Almost 71 years ago, from March 24 to April 20, 1942, a group of conscientious objectors and Japanese nationals were incarcerated in the Vancouver Immigration Building.

These men were unofficially arrested and detained at the building for almost four weeks, at which point they rioted and were declared "enemy aliens" and sent to Petawawa and Angler, Ontario, to live in the only prison camps in Canada.

In contrast, the "prison camps" of the Interior of BC were closer to the truth of being "internment camps". Though the American Japanese and even their Latin American contingent at Crystal City, Texas, were not forced to pay rent to live in American internment camps.

Yet revisionists within the Japanese-Canadian community have excised any reference to the 28 days these Japanese were in the Immigration Building. There is only a prison camp memoir and a fictionalized account of one person's time in the camp, but reference to these 28 days are missing from most Japanese-Canadian websites on the matter.

IMHO the reason for this "revisionism" is to honor the tradition of covering up a smell so it doesn't stink.

Well, I am uncovering the smell because this revisionism needs to be opened up to the world.

The Japanese-Canadian war experience taught the Canadian government that its War Measures Act was an anarchronism which it got rid of after the apology in 1988.

However, the following questions remain: Why has the BC government not apologized for the acts of racist BC MLAs during the war era? What really motivated the Christian Japanese Canadians to falsely claim the Japanese Buddhist community were potential enemy aliens? Was it done to make themselves feel patriotic or was the real reason to scapegoat the Shin Buddhists needlessly?

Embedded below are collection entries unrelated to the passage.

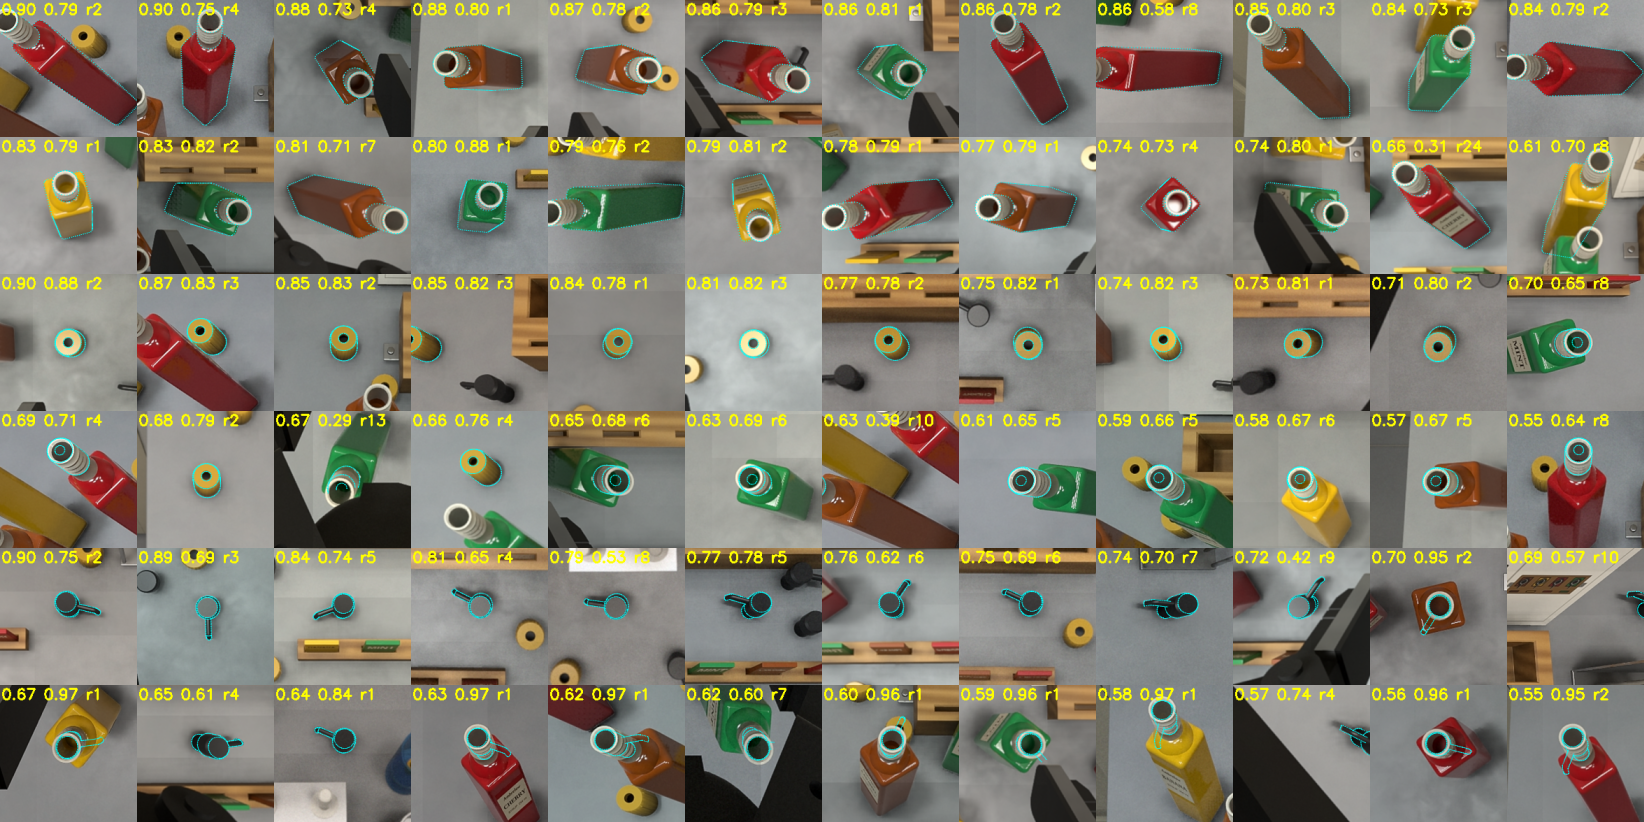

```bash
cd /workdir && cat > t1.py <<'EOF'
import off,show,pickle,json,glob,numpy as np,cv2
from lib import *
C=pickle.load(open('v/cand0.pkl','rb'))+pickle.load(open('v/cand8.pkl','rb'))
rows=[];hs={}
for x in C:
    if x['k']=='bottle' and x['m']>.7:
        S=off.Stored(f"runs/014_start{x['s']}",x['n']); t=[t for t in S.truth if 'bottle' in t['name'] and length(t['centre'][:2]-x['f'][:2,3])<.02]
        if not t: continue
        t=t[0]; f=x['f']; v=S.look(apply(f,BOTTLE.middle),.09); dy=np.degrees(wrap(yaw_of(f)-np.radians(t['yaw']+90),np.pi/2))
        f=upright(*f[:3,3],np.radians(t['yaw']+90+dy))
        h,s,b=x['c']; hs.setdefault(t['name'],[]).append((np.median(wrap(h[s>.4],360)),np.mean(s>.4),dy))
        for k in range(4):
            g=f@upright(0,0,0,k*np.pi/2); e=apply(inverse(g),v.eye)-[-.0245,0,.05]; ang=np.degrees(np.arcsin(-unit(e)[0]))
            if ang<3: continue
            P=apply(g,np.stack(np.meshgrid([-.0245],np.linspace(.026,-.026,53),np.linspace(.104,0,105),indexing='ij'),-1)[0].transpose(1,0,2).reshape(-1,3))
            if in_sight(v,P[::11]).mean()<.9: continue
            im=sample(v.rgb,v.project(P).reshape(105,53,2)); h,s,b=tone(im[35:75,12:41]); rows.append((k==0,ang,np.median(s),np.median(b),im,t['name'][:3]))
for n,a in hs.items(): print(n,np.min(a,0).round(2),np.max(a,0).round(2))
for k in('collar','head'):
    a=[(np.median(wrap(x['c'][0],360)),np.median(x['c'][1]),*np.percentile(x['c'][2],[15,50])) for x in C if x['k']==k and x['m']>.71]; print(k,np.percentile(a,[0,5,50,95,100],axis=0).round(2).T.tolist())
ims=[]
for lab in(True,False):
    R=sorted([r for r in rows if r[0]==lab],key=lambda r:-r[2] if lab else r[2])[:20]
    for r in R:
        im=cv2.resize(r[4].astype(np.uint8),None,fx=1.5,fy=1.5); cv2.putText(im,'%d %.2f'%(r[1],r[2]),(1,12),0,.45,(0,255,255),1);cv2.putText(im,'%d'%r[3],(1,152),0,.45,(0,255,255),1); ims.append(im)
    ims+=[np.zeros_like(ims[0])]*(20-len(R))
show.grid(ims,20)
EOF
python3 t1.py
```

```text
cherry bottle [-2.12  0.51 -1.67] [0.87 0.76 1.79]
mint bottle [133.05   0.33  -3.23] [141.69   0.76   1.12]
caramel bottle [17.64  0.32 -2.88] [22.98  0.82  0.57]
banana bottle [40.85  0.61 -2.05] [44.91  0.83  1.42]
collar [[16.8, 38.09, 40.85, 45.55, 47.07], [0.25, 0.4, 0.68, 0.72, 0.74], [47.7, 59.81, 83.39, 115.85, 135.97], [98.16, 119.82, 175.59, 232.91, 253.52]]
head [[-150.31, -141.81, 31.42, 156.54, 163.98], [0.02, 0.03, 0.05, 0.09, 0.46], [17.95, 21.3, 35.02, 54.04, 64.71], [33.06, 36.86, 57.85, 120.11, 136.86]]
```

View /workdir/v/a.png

Historically, in Japan during the war era, pacifists among the Buddhists were spied on and arrested for "not supporting the war effort." In the end, the leader of Soka Gakkai, a grassroots peace movement based on Nichiren Buddhism and the ideas of its founder, Tsunesaburo Makiguchi, were pro-peace and suffered for it in Japan. Tens of thousands of Japanese Buddhists were imprisoned for supporting peace.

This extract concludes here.